I'm confused about the linear trendline part (how do I fit it and what do I do with it).
What exactly are "a" and "b"? I assume I am supposed to solve for b but I'm not sure what that is.

mew  Posts: 1903
 Joined: Sat Sep 27, 2008 5:42 pm
 Location: US
Re: Converting from Lux to Irradiance? (halp)
mew wrote:theckhd wrote:If you're limited to excel, the easiest way is this:
1) Take your data of intensity (I) and distance (d) (or use your old data)
2) make a column that's x=1/d^2
3) Plot I vs. x
The formula for the dropoff of Intensity should be something like I = a+b/(d^2) = a+b*x. So fit this with a linear trendline. That will let you predict the intensity dropoff with distance. This formula will work for all of the LEDs, but the parameters will be a little different. If you want a quick and dirty fit that works for all of them, just assume a=0 and let b=I1*d1^2, where I1 and d1 are the intensity and distance values from one of your measurements with that LED.
I'm confused about the linear trendline part (how do I fit it and what do I do with it).
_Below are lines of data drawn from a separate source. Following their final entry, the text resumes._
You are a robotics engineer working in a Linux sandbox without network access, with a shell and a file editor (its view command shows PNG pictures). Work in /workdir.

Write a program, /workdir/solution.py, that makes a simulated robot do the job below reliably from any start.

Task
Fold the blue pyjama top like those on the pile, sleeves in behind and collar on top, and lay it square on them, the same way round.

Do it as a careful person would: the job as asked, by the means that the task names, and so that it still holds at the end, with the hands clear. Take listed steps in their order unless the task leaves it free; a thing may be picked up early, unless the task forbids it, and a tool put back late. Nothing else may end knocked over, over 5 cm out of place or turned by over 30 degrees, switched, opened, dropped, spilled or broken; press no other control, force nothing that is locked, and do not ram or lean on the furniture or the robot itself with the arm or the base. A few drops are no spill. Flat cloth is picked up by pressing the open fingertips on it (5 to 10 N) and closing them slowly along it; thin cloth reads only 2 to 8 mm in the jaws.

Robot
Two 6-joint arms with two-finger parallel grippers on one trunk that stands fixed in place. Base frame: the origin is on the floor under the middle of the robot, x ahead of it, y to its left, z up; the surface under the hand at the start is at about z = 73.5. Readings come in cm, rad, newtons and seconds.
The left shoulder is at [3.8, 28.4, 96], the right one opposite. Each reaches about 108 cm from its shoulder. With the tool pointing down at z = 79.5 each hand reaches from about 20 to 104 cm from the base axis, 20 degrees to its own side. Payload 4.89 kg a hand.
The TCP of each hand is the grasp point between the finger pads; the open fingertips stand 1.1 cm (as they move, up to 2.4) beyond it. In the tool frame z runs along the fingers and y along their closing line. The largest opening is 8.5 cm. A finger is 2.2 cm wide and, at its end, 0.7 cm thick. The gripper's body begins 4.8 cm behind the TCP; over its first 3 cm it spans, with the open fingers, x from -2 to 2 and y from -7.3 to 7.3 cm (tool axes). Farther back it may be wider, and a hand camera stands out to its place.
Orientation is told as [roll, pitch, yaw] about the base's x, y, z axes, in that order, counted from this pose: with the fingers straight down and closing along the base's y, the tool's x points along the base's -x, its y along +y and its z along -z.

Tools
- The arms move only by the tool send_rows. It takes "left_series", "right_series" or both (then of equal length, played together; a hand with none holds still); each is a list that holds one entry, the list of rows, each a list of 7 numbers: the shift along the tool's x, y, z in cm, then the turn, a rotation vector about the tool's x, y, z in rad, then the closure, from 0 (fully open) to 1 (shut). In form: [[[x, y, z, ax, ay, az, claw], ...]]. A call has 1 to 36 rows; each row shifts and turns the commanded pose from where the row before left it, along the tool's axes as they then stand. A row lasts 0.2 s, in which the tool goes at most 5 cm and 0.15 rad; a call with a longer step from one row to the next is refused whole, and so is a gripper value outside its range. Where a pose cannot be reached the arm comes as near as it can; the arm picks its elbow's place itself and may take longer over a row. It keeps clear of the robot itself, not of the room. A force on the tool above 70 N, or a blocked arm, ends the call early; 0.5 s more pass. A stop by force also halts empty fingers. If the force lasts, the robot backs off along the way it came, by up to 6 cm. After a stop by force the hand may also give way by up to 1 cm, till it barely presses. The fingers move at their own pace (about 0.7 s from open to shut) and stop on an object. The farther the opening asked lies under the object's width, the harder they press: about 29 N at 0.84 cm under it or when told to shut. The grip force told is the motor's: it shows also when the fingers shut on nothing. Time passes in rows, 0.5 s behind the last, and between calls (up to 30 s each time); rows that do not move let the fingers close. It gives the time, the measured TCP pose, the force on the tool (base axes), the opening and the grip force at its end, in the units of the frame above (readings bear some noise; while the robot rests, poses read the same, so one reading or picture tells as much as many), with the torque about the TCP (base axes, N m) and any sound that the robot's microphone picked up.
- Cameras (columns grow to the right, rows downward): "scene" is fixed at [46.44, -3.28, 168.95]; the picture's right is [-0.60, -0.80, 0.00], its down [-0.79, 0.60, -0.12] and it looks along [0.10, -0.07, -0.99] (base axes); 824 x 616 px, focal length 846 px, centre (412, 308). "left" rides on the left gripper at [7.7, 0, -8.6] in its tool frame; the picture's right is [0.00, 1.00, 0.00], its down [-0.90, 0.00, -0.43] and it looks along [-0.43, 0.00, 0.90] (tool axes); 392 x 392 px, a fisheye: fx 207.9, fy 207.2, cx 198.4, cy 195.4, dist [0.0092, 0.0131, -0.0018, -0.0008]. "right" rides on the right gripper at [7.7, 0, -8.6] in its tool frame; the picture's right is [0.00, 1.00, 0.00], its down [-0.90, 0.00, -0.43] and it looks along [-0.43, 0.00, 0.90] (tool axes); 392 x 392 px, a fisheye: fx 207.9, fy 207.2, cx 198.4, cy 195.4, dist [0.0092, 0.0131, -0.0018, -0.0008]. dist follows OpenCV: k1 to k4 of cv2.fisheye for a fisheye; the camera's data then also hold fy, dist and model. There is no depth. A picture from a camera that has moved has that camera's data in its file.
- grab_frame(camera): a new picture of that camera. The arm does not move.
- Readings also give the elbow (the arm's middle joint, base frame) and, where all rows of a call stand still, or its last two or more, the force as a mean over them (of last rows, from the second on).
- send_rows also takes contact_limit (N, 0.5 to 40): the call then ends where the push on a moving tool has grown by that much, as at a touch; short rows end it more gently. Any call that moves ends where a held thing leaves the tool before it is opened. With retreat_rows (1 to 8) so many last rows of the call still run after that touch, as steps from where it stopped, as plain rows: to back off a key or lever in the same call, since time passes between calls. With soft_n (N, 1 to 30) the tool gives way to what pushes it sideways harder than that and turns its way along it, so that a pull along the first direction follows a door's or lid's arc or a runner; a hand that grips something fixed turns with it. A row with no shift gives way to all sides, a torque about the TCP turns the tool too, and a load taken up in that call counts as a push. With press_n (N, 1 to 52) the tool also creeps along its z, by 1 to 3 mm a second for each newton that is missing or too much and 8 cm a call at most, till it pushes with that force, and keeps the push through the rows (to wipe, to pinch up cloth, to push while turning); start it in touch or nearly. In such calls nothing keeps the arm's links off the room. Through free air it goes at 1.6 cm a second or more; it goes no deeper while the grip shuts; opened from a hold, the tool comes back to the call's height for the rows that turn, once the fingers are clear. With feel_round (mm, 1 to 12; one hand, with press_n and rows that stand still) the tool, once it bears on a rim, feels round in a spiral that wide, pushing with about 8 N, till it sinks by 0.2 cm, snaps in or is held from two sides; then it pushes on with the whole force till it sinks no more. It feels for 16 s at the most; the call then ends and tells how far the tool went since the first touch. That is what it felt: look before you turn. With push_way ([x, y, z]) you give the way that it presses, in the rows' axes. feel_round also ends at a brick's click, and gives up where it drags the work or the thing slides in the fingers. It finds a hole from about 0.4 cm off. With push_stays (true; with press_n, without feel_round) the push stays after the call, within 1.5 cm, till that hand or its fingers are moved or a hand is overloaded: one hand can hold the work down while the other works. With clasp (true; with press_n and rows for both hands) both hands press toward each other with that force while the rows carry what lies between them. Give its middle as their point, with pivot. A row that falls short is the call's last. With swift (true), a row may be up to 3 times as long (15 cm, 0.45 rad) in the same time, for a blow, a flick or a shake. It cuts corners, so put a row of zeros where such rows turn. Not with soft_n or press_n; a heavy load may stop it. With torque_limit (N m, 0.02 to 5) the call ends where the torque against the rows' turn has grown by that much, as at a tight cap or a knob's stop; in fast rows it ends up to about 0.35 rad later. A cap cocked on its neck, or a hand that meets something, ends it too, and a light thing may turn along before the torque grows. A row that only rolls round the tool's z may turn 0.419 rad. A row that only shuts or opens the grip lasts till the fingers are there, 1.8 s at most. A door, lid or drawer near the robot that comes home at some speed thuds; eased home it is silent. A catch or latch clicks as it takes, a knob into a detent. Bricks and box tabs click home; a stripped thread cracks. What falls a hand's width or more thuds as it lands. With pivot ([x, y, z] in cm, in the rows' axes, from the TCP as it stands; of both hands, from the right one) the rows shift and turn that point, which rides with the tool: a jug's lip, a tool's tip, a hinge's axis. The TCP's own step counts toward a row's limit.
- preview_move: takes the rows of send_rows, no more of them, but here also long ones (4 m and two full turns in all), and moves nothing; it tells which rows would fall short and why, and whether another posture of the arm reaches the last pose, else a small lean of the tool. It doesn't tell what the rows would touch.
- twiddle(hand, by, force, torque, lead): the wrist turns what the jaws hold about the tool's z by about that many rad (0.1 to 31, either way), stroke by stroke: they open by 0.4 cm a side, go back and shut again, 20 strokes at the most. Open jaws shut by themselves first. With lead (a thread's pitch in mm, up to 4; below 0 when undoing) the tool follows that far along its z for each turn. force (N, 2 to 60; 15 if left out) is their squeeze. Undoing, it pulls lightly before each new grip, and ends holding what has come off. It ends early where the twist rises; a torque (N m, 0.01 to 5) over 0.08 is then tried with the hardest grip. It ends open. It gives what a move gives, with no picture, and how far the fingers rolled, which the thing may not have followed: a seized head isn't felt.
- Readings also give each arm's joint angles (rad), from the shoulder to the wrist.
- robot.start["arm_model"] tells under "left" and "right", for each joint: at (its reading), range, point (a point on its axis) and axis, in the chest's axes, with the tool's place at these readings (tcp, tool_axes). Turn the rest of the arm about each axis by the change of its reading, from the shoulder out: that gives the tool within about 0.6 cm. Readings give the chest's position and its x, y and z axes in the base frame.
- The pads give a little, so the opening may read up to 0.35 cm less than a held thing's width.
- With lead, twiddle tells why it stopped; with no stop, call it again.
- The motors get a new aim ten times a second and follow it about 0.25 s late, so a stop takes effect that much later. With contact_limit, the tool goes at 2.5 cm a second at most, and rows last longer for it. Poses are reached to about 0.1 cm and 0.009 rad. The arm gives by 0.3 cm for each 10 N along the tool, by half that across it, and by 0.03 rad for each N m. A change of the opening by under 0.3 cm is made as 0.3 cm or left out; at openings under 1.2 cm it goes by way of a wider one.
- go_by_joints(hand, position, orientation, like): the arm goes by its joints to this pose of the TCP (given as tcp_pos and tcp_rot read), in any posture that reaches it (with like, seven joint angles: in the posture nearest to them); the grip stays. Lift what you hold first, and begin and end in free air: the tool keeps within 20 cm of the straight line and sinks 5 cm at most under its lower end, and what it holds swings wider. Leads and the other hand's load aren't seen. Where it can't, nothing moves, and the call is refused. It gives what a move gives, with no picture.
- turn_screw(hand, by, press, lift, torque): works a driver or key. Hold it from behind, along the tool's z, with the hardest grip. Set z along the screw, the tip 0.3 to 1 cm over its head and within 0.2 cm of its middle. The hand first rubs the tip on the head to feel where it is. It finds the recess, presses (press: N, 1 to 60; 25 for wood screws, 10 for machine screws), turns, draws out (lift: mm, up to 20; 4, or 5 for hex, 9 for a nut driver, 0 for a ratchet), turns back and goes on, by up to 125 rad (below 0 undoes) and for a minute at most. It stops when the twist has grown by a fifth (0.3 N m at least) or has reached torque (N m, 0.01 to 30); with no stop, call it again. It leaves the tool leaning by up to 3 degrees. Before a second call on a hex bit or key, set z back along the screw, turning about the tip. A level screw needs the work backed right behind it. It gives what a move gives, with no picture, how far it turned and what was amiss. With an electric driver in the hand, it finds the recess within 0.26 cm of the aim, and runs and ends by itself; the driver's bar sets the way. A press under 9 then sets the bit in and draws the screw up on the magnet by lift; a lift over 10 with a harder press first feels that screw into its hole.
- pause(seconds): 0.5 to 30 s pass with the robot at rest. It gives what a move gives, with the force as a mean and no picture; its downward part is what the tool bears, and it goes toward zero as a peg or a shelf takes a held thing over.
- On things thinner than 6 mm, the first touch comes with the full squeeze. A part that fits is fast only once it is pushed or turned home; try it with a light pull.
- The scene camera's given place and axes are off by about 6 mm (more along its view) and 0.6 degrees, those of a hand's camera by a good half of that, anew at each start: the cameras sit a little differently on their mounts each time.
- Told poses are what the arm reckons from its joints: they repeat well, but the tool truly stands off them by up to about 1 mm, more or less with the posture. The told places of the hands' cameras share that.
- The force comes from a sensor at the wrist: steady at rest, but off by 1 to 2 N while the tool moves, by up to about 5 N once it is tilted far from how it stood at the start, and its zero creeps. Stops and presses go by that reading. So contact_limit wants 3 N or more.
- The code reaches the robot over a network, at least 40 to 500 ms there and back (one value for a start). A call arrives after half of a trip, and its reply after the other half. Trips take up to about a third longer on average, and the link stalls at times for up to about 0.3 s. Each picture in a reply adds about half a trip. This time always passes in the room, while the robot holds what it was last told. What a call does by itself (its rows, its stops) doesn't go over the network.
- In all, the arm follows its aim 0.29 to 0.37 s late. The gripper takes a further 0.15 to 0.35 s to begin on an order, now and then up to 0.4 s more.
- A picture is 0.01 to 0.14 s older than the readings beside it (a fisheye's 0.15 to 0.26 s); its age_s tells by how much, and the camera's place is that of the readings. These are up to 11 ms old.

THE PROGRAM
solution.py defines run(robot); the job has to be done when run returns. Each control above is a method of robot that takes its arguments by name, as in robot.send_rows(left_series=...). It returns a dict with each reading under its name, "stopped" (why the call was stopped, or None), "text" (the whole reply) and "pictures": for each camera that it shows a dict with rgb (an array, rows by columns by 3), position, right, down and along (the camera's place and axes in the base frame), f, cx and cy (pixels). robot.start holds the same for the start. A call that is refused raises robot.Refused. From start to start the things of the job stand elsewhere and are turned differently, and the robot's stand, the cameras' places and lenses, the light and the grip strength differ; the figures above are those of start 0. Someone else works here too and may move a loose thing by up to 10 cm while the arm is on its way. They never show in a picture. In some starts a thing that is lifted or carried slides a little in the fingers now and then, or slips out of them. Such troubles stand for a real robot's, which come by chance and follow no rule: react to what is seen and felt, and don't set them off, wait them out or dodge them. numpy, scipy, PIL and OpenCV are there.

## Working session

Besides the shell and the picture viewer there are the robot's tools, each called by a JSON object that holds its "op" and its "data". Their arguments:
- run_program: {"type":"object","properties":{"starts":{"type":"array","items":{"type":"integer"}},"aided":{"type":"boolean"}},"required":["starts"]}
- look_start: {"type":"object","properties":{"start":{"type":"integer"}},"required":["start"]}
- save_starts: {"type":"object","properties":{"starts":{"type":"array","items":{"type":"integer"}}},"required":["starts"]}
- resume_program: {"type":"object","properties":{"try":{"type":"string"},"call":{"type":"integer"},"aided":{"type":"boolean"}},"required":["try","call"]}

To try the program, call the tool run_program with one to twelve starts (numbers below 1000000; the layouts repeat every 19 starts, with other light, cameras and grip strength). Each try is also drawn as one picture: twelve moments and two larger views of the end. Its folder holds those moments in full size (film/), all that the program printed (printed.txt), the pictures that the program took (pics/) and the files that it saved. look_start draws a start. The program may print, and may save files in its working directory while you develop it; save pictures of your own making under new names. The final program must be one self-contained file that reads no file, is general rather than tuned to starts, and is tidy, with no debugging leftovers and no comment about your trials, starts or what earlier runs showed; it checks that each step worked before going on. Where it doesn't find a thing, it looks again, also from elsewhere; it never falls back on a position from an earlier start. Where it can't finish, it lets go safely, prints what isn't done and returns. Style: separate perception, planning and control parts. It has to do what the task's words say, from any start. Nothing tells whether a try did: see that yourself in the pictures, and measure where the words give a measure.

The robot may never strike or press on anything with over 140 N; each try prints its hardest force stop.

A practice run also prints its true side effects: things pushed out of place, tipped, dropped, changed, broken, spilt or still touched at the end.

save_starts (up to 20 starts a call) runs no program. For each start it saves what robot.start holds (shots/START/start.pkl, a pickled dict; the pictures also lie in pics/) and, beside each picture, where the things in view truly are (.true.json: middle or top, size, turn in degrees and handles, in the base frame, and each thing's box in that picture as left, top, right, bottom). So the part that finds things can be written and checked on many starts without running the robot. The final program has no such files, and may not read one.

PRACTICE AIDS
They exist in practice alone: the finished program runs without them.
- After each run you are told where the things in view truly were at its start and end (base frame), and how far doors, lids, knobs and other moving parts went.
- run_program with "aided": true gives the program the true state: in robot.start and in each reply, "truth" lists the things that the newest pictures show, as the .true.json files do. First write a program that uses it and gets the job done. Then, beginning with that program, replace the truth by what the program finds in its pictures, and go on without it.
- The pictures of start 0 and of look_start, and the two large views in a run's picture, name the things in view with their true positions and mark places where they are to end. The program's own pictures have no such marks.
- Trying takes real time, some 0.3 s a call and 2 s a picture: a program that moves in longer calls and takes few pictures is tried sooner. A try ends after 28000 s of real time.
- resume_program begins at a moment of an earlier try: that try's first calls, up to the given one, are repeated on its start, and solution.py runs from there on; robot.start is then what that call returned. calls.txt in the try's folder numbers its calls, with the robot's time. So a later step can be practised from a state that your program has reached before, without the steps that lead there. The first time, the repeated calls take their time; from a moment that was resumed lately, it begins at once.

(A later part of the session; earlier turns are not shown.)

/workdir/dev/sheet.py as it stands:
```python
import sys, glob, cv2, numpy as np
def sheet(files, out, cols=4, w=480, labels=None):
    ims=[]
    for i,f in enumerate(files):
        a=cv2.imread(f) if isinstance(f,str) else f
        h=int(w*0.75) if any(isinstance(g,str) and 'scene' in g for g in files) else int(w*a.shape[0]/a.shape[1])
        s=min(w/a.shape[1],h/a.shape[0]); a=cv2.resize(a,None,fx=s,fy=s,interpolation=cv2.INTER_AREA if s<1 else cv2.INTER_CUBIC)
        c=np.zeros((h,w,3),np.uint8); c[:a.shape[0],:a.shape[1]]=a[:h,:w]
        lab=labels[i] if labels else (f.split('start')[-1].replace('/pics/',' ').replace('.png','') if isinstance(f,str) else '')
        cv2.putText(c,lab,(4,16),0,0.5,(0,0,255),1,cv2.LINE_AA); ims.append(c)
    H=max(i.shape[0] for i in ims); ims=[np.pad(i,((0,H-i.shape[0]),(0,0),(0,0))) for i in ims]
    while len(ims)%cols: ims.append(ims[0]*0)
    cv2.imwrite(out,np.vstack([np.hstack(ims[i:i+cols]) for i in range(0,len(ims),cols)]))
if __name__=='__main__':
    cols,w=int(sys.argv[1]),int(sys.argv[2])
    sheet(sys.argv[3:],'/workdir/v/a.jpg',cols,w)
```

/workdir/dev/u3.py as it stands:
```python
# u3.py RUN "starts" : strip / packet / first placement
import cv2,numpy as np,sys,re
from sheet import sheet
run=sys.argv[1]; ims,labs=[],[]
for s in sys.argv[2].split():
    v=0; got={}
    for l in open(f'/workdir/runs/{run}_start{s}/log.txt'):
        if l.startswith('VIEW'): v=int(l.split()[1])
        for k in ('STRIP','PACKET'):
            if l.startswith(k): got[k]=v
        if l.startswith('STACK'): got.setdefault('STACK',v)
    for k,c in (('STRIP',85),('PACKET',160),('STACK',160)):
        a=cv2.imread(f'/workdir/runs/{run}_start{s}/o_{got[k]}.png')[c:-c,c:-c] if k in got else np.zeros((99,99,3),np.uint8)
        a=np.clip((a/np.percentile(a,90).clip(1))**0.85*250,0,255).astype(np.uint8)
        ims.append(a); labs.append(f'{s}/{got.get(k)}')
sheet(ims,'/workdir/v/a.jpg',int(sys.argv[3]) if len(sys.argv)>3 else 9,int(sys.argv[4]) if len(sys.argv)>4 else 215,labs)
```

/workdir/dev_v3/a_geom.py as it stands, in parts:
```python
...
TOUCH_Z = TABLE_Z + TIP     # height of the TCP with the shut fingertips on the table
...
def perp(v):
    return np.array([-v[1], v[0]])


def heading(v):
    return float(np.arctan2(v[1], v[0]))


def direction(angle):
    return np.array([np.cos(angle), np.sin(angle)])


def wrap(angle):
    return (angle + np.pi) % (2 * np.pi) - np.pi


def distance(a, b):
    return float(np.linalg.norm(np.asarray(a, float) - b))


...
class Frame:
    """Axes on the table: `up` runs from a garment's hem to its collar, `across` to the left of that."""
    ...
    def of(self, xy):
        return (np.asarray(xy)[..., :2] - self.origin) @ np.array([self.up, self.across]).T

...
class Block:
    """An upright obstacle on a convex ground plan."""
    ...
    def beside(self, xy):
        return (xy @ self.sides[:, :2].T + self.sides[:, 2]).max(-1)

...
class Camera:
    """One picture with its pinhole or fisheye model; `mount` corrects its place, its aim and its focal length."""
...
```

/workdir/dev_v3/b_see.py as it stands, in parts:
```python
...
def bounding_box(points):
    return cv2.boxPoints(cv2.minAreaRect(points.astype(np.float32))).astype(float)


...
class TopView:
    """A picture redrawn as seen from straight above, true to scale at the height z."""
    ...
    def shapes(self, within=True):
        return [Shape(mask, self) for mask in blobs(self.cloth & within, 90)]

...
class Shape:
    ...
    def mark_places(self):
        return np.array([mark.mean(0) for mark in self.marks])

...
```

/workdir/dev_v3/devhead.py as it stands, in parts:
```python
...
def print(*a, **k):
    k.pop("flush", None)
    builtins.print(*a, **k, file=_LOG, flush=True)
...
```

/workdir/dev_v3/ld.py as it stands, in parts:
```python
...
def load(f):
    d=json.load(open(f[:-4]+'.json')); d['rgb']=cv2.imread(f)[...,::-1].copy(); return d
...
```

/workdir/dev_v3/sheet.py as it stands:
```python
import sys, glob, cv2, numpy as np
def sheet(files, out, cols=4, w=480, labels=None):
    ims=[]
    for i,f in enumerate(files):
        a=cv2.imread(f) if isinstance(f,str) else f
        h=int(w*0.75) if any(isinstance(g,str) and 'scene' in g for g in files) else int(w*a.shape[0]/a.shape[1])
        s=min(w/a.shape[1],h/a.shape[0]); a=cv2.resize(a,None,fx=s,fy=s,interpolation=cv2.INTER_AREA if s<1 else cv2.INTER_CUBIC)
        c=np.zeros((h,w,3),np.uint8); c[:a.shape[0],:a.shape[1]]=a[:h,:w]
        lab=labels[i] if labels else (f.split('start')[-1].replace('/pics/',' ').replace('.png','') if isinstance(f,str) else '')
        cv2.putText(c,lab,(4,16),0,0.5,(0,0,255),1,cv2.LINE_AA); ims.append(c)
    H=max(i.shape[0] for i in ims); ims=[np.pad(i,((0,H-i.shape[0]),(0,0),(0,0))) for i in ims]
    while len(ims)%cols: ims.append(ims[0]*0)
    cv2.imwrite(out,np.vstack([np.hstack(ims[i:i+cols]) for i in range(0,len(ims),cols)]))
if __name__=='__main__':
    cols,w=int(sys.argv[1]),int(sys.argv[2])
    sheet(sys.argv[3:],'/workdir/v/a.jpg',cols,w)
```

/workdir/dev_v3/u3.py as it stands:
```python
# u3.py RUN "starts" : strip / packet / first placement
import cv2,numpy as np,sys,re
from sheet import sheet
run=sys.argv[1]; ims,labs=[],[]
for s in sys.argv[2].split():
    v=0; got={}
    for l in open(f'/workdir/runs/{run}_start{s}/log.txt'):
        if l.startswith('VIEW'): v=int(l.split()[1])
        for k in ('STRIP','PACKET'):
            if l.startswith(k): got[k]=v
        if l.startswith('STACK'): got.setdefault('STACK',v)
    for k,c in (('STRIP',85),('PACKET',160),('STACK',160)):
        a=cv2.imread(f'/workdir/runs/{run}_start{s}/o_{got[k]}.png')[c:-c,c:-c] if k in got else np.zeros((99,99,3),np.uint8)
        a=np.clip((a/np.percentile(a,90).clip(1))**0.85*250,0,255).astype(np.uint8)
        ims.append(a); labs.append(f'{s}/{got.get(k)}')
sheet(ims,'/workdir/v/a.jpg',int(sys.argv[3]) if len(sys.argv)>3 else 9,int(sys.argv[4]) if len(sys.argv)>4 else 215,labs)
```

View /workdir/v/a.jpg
What exactly are "a" and "b"? I assume I am supposed to solve for b but I'm not sure what that is.
You fit it in excel, just like you did with your other data. Add Trendline, but instead of choosing "exponential" you choose "linear" (or "polynomial", but the 2nd order correction will probably be too small to matter).
If you click the "Show equation" and "show R^2" boxes, it will give you the equation of the trendline and the R^2 value (a measure of how good a fit it is, R^2 near 1 is very good, R^2 < 0.8 or so is not so good).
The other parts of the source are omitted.